After last night, I planned on writing something about how my project and contemporary life today in the US shit storm have become somewhat intertwined. They have both come to inform each other, learning things about today from early 19th century and making sense of early 19th century based on at least Electoral Politics.

I think I can best articulate it by saying that local and state politics matter A LOT and so does the population of every state, whether that population includes disenfranchised and suppressed voters like children, undocumented immigrants, felons, and populations that those in power stop from voting through administrative requirements. Even though they can't determine who holds an office, that officeholder state gains power from having those disenfranchised people in their jurisdictions.

That being said, the states have some level of unofficial competition going on. Provide a good place to live in and exist in, have politicians agreeing with each other from the local level to the county to the state to the federal politicians, and have them put through good laws and policies that put people first and give them a good experience, and that state will very likely have a happy place. The same goes for many states doing the same thing.

Nonetheless, the politicians in the country and states have shown that they can take away representation, destroy the quality of life, yet increase the population, keep them in a state of a horrible life, yet the politicians continue to gain power. Put marginalized people into states of poverty and suppress their votes by making it hard to meet adminstrative requirements because of the poverty. Take away abortion rights and family planning services, blame woman for being irresponsible and horrible for having sex while at the same time arguing about the importance of preserving life, and the population grows. While at the same time fight against immigration because more liberal and probably more prosperous areas of the country that can use the increased labor from immigrants, cutting down on the populations of those areas that want to increase qualities of life.

And the worse thing: while the states do have a certain amount of competition, it takes a lot to make people switch between states because you know what? Community is important. Family is important. A few people like to move and get away from all that, but most of the time, people tend to like where they are and don't want to leave. . .even though I've heard at least one phone call to the Politically Reactive podcast in which a young woman in the South said that she had enough hearing people in her family and community saying such horrible racist and hateful things that she planned on moving to the North to get away from it. So maybe things have gotten bad enough that following conservatives moving out of liberal states, we'll have liberal people moving out of conservative states.
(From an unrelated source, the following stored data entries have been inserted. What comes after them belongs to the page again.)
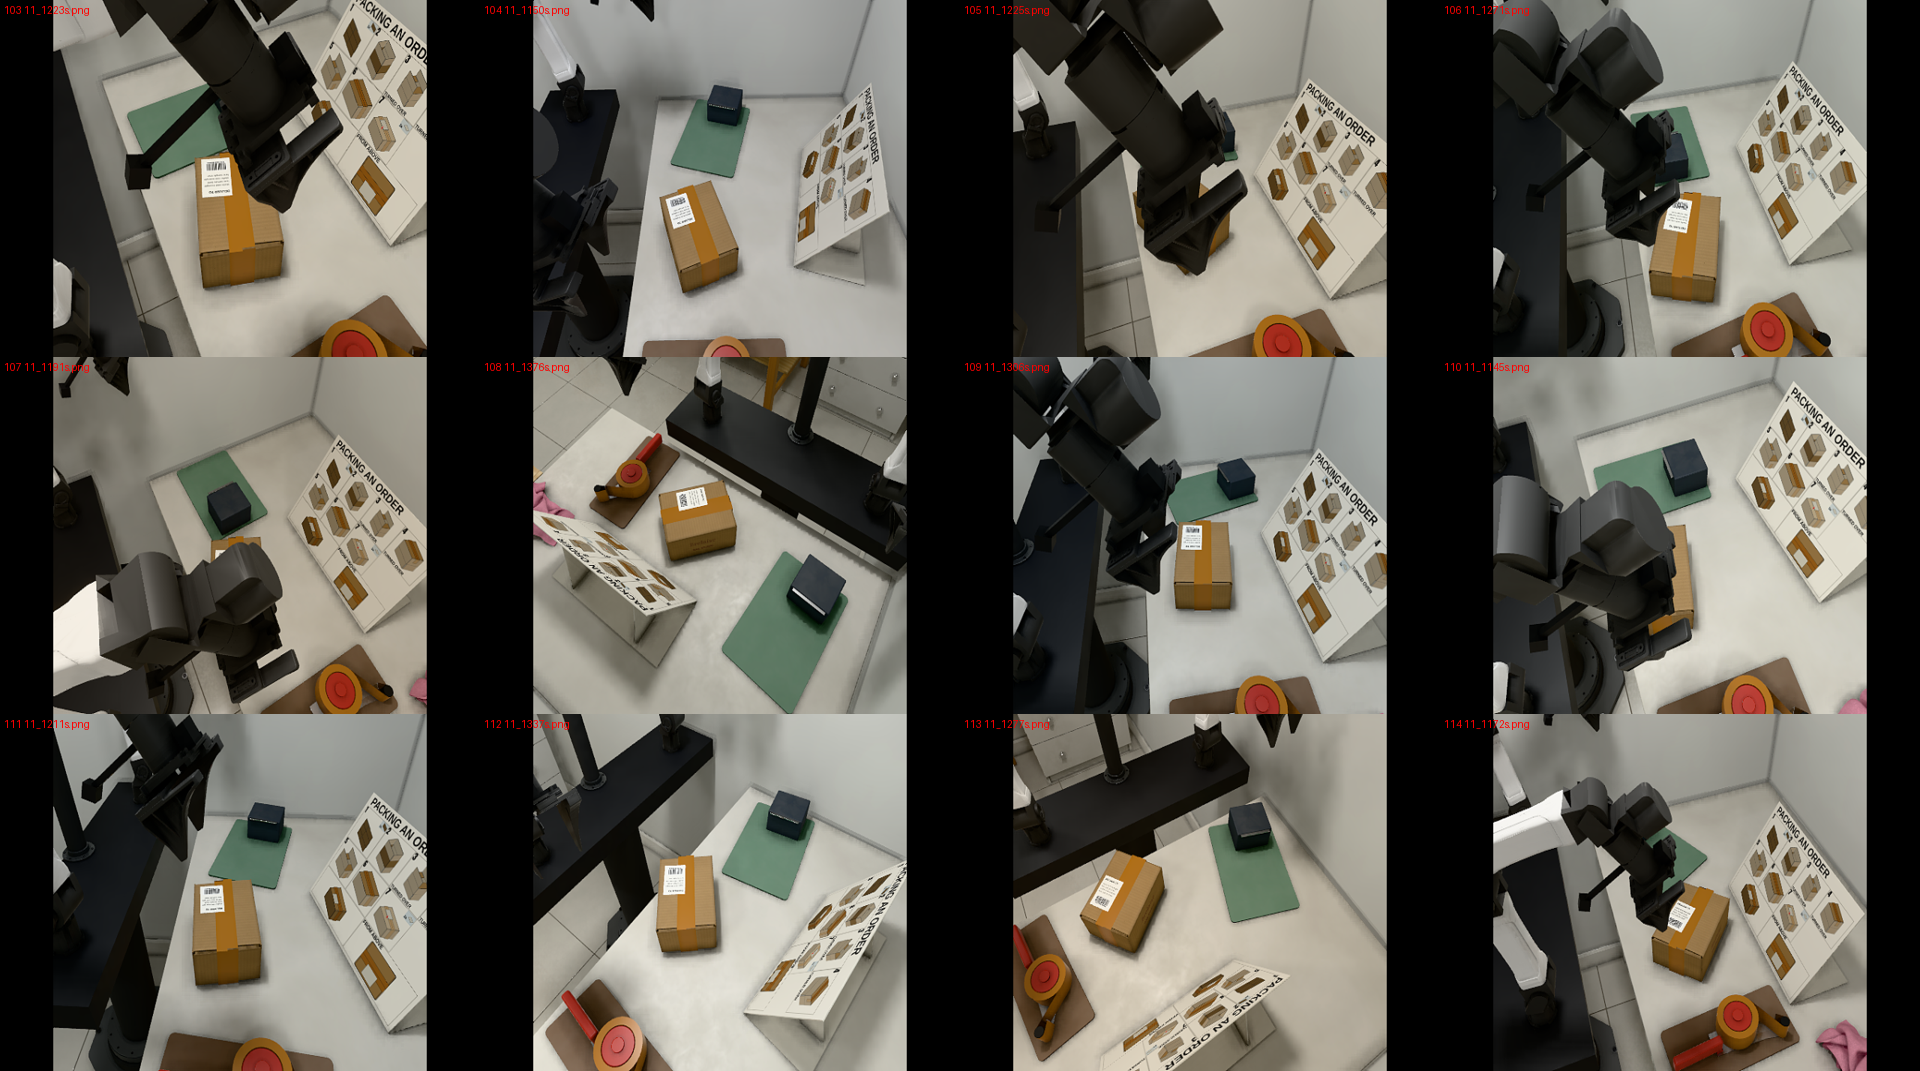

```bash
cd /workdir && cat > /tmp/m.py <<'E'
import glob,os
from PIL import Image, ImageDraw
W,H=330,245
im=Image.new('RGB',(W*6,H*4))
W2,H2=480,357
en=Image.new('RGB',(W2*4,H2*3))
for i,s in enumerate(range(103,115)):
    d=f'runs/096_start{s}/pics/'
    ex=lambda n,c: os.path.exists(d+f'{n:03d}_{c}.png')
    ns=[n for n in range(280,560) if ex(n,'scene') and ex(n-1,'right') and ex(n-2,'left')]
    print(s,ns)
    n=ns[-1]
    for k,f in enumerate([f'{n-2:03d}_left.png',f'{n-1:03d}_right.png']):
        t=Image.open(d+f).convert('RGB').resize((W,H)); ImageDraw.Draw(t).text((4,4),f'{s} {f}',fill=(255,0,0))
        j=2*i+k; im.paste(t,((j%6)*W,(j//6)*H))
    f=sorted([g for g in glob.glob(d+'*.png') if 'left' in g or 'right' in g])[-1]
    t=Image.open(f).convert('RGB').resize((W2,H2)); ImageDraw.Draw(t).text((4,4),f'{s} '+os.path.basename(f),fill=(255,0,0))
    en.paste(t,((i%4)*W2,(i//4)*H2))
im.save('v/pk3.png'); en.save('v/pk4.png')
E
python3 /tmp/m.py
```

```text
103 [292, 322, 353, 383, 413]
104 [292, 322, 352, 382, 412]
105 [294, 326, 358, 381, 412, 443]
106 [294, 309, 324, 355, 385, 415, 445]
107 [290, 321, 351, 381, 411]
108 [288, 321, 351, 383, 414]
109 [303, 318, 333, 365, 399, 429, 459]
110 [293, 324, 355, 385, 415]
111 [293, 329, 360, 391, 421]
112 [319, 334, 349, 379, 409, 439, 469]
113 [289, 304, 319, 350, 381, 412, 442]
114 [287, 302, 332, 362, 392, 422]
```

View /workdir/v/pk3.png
I used to think that such a move would make for a horrible trend, but it might not. I thought having too many liberals focused in a concentrated geographic location would cause them to loose seats in the House and places on the Electoral College, so their votes would mean less. Based on that thinking, I thought liberals should move to rural areas to taint then change the seats and places toward more rural locations. Now I'm seeing, however, that with enough of a mass move before 2020, the balance of liberal representation could move toward the usual liberal strongholds. Thing is. . .it has to occur by 2020. If it doesn't, then it seems like liberals moving out to rural areas after 2020 would be more effective to spread out liberal political sentiments more throughout the country, which has its appeal, but I don't think individuals would very much like that sort of change and initiative. So I guess we'll just have to see what happens.